Pas vraiment. Je n’en ai pas vu personnellement. Au foyer, par exemple, on a vu de la peinture partout sur l’asphalte, dans la cour, etc. Selon les Carers, ce sont les grands qui en étaient à l’origine parce qu’on leur avait reproché d’être montés sur le toit. Quand on a parlé à ces jeunes, ils nous ont donné leurs versions. Quand une personne ne comprend pas pourquoi elle est punie ou réprimandé, elle réagit. Pour nous, ce n’est pas grave. Ces jeunes ont exprimé leur mécontentement.

Au niveau du foyer, on n’a pas vu de grosse délinquance. Mais quand je regarde sur Facebook ce qui se passe dans les autres “shelters”, je vois que la situation est invivable. La directrice du foyer avec lequel je travaille a reçu des appels d’autres foyers pour prendre des jeunes hors de contrôle. Pour l’instant, on a refusé, car on ne veut que l’équilibre qu’on a réussi à maintenir soit perturbé.

Quel travail faire avec ces jeunes une fois le confinement terminé ?

Le travail est en amont. Il y a tout un travail à faire sur ce confinement. Il faut que ces jeunes arrivent à comprendre les contraintes d’un confinement. Il y a le ressenti, oui, et c’est pourquoi il y a des réactions dans les foyers. Les responsables n’arrivent plus à maintenir le contrôle et on parle de fermer deux “shelters”. Donc, préparer le déconfinement ne se résume pas à se préparer à sortir, à faire la fête. Il s’agit de s’approprier le dossier pandémie, de faire respecter les gestes barrières. Il y a tout un travail.

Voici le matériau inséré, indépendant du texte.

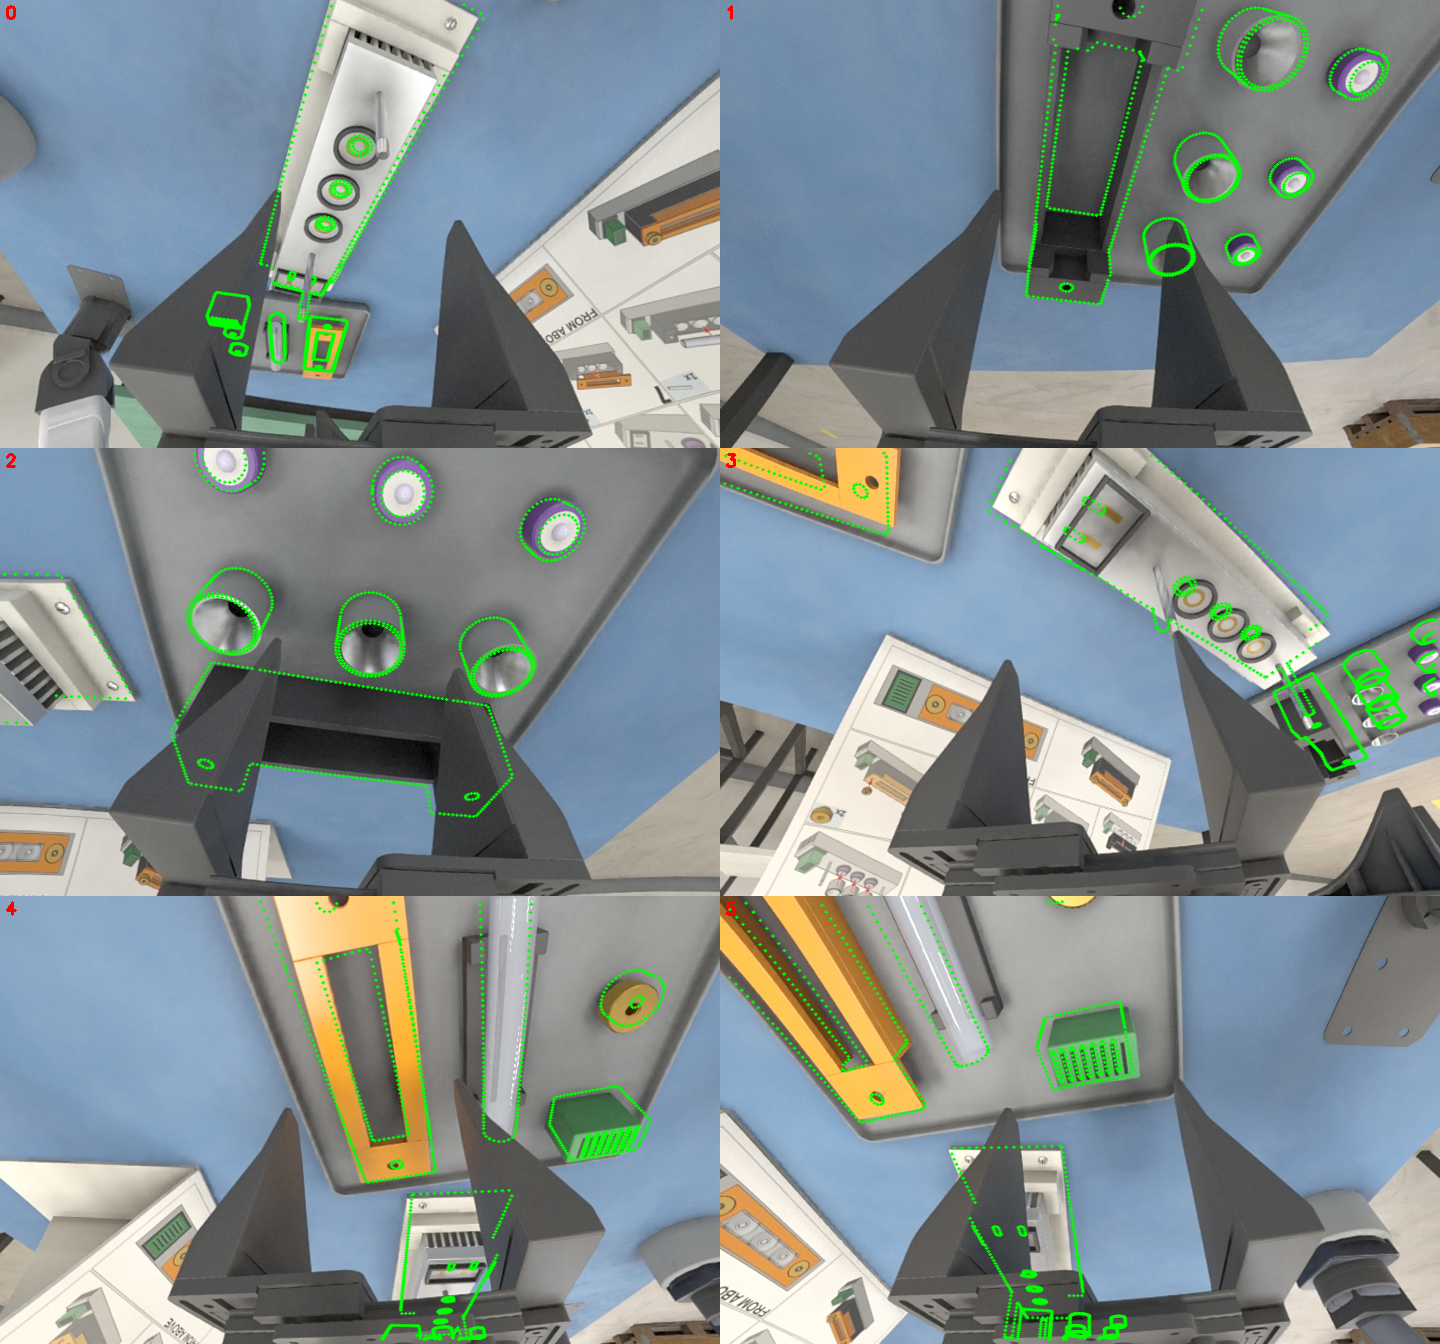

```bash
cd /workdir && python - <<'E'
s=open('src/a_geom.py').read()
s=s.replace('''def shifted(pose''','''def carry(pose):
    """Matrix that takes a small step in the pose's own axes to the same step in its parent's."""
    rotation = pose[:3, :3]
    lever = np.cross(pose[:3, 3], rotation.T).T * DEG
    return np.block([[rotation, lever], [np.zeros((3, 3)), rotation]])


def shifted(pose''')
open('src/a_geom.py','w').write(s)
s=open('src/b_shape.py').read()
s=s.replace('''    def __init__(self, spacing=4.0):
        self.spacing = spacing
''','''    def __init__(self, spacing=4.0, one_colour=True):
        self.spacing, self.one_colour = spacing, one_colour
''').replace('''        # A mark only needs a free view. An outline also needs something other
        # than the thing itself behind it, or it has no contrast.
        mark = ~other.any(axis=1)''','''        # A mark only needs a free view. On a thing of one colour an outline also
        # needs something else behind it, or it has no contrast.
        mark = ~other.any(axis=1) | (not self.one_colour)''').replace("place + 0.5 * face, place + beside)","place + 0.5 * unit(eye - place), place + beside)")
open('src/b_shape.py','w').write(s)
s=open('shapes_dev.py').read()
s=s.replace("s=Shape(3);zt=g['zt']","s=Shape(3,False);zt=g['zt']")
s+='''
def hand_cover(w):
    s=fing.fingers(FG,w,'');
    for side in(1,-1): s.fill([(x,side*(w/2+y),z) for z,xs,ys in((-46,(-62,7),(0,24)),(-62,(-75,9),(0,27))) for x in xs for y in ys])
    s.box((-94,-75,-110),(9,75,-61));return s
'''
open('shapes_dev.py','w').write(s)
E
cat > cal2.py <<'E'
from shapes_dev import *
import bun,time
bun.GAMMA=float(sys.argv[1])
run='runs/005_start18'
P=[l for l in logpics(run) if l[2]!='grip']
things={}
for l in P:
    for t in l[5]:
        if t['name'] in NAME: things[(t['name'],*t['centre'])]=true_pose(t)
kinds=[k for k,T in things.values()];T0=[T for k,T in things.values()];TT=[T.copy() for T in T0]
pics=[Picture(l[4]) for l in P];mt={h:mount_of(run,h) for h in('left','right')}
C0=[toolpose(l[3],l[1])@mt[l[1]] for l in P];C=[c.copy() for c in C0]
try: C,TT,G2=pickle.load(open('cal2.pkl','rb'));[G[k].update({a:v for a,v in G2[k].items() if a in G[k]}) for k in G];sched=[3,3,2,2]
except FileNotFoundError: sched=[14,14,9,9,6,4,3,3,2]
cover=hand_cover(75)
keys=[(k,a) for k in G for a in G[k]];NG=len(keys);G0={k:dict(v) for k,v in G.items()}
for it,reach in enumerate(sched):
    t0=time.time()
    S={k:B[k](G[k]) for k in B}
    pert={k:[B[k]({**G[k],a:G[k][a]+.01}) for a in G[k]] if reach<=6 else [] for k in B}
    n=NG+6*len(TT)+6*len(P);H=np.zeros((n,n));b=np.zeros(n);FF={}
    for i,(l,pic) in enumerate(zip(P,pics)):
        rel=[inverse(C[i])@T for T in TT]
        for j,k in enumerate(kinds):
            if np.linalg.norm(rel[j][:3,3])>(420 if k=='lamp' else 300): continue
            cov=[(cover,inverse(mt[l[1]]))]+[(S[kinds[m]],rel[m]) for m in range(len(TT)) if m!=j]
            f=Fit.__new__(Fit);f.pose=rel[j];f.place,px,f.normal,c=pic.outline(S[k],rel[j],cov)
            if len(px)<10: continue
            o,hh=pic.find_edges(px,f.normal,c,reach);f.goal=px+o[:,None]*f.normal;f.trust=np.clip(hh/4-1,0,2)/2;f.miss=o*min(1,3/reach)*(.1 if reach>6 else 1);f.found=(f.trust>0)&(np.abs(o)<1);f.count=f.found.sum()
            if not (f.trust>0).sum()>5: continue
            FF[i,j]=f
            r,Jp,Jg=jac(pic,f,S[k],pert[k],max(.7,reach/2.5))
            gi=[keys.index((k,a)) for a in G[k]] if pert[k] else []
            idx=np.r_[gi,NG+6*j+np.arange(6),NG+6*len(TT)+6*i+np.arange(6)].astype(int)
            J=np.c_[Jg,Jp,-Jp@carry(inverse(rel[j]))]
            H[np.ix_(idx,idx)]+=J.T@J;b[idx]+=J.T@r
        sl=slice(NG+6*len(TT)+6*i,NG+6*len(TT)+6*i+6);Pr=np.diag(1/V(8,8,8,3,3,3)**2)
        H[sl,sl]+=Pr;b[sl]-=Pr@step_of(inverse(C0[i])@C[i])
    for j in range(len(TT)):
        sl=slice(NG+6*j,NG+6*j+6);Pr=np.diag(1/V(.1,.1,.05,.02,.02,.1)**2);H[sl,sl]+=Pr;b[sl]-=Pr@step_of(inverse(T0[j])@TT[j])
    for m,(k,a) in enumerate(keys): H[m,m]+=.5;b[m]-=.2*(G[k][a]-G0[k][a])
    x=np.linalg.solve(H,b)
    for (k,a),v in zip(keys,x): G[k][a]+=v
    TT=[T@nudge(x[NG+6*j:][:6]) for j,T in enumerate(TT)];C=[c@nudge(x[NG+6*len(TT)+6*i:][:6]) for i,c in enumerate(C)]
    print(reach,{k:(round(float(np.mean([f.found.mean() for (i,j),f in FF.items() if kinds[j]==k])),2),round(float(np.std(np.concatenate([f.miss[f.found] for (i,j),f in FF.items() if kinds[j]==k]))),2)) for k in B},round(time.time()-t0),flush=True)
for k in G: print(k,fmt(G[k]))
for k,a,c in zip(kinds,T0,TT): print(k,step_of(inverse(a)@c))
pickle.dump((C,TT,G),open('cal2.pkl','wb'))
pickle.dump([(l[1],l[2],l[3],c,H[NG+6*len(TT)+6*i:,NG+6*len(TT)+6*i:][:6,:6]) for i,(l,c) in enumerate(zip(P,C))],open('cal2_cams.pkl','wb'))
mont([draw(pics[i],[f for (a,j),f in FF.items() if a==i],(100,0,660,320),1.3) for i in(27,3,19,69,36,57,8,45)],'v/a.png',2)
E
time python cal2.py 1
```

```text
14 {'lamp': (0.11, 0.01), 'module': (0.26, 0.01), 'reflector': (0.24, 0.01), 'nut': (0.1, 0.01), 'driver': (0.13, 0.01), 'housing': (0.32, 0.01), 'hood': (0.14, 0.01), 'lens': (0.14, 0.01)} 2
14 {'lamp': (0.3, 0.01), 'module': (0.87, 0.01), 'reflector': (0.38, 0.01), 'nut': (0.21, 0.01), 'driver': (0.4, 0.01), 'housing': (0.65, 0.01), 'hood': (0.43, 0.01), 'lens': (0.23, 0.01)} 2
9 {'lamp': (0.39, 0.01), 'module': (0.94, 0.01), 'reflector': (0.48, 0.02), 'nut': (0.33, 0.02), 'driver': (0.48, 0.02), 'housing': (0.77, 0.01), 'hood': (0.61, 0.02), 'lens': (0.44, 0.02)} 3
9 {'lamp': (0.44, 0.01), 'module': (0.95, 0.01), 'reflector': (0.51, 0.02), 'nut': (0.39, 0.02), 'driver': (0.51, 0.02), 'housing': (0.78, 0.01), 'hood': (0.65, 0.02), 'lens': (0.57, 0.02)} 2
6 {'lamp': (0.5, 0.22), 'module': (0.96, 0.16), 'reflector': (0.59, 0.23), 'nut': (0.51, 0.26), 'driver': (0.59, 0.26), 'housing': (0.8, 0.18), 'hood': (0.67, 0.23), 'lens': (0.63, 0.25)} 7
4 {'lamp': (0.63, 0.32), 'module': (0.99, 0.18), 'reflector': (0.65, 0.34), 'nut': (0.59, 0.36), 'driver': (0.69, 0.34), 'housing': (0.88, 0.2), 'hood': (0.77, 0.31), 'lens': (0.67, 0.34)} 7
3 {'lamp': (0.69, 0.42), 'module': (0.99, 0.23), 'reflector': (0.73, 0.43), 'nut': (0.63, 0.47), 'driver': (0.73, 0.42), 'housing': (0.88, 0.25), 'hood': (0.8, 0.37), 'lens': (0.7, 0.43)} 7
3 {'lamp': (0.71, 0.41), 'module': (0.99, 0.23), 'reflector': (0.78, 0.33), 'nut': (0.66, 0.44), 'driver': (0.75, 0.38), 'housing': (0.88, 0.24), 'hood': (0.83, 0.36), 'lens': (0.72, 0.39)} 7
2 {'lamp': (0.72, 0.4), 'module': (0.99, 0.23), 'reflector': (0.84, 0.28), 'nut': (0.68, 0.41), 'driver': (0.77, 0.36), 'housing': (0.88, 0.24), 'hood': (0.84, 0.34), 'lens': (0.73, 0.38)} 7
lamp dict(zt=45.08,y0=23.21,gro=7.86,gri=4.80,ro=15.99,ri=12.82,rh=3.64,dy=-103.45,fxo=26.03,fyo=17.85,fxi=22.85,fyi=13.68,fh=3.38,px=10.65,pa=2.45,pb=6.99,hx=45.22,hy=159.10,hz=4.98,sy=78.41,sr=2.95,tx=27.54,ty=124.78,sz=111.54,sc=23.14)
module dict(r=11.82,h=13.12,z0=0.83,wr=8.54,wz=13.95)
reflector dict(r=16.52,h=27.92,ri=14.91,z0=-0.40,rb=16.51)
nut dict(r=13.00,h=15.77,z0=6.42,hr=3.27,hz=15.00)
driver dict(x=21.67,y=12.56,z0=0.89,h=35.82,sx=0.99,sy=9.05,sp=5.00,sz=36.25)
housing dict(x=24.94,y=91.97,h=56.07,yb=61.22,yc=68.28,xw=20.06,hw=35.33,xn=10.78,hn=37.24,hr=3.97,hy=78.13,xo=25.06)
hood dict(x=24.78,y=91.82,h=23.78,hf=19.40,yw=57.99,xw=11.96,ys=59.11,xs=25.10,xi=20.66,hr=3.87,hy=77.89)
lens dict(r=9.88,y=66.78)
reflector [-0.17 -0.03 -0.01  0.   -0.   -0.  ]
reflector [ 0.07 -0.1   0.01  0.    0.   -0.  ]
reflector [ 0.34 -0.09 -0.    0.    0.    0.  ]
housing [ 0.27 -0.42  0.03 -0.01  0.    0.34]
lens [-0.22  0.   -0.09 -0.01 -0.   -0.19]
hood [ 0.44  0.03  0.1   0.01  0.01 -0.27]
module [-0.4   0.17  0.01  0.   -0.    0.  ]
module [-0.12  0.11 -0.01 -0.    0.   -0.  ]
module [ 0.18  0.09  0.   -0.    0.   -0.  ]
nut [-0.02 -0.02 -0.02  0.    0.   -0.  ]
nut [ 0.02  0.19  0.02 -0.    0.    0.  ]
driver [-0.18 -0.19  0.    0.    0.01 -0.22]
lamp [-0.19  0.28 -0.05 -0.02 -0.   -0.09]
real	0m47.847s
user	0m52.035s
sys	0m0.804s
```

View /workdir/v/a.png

Nous, nous avons déjà commencé à échanger avec les jeunes sur ce qu’ils pensent sur le déconfinement, sur un retour à la normale. Il y a une attente folle. Il s’agit donc de faire comprendre qu’on ne sera pas entre quatre murs 24/7 mais quand on sortira, ce ne sera pas comme avant. Tout cela passe par l’écoute. Si nous venons seulement leur dire ce que nous attendons d’eux sans qu’ils aient l’occasion d’exprimer leurs émotions, cela ne va jamais marcher. Il faut les impliquer. On doit donc préparer un programme avec eux, pas pour eux. Tout vient de notre inventivité.

Le mot de la fin…

Ces enfants sont bien plus perturbés que les adultes. Ils ne comprennent pas et quand ils ne comprennent pas, ils réagissent par des comportements. Le comportement est un langage qu’il faut pouvoir décoder et gérer avec le jeune qui envoie un message. Le message dit : « Je suis à bout, je suis mal à l’aise, je n’aime pas, je ne comprends pas. » Il faut le rejoindre dedans, le rassurer, le calmer et l’impliquer.